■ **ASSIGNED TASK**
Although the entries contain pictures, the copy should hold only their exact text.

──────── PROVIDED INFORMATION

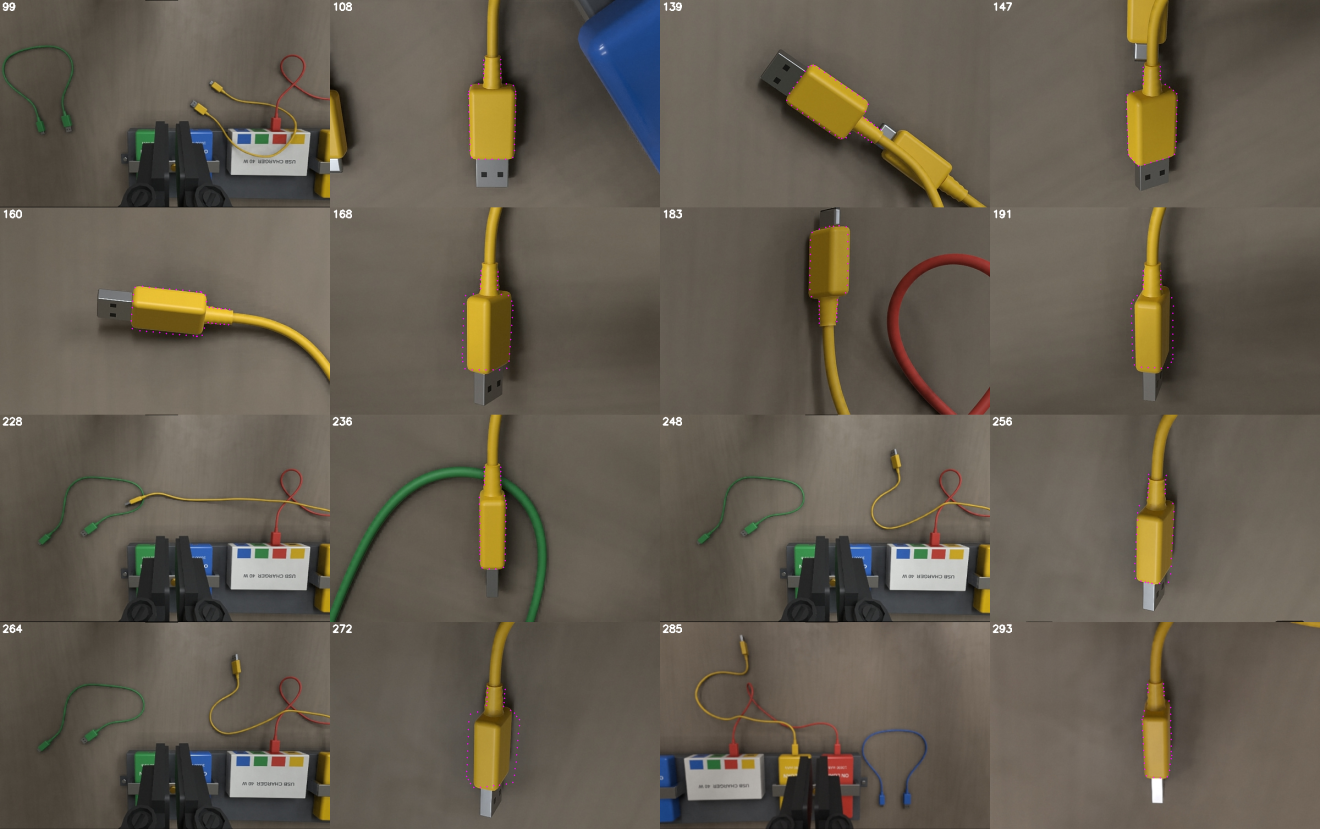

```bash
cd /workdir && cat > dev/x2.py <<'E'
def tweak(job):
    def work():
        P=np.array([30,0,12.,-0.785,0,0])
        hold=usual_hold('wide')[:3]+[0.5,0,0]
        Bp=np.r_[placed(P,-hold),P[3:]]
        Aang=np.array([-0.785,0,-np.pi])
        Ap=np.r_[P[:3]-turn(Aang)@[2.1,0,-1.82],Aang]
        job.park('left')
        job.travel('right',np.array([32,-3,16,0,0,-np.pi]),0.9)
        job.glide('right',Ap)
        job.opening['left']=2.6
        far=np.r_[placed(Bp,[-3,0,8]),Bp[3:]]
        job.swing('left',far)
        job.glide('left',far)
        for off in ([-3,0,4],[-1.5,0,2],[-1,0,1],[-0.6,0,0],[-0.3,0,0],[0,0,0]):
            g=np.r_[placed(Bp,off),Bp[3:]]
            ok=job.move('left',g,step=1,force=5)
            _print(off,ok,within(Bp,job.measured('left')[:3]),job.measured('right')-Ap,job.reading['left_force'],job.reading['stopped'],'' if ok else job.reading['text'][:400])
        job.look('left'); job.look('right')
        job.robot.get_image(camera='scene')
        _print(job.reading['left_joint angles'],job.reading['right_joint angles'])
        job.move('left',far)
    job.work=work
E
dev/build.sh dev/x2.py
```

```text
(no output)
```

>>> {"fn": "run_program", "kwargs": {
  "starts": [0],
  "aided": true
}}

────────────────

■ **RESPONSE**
```bash
cd /workdir && cat > dev/x2.py <<'E'
def tweak(job):
    def work():
        P=np.array([30,0,12.,-0.785,0,0])
        hold=usual_hold('wide')[:3]+[0.5,0,0]
        Bp=np.r_[placed(P,-hold),P[3:]]
        Aang=np.array([-0.785,0,-np.pi])
        Ap=np.r_[P[:3]-turn(Aang)@[2.1,0,-1.82],Aang]
        job.park('left')
        job.travel('right',np.array([32,-3,16,0,0,-np.pi]),0.9)
        job.glide('right',Ap)
        job.opening['left']=2.6
        far=np.r_[placed(Bp,[-3,0,8]),Bp[3:]]
        job.swing('left',far)
        job.glide('left',far)
        for off in ([-3,0,4],[-1.5,0,2],[-1,0,1],[-0.6,0,0],[-0.3,0,0],[0,0,0]):
            g=np.r_[placed(Bp,off),Bp[3:]]
            ok=job.move('left',g,step=1,force=5)
            _print(off,ok,within(Bp,job.measured('left')[:3]),job.measured('right')-Ap,job.reading['left_force'],job.reading['stopped'],'' if ok else job.reading['text'][:400])
        job.look('left'); job.look('right')
        job.robot.get_image(camera='scene')
        _print(job.reading['left_joint angles'],job.reading['right_joint angles'])
        job.move('left',far)
    job.work=work
E
dev/build.sh dev/x2.py
```

```text
(no output)
```

>>> {"fn": "run_program", "kwargs": {
  "starts": [0],
  "aided": true
}}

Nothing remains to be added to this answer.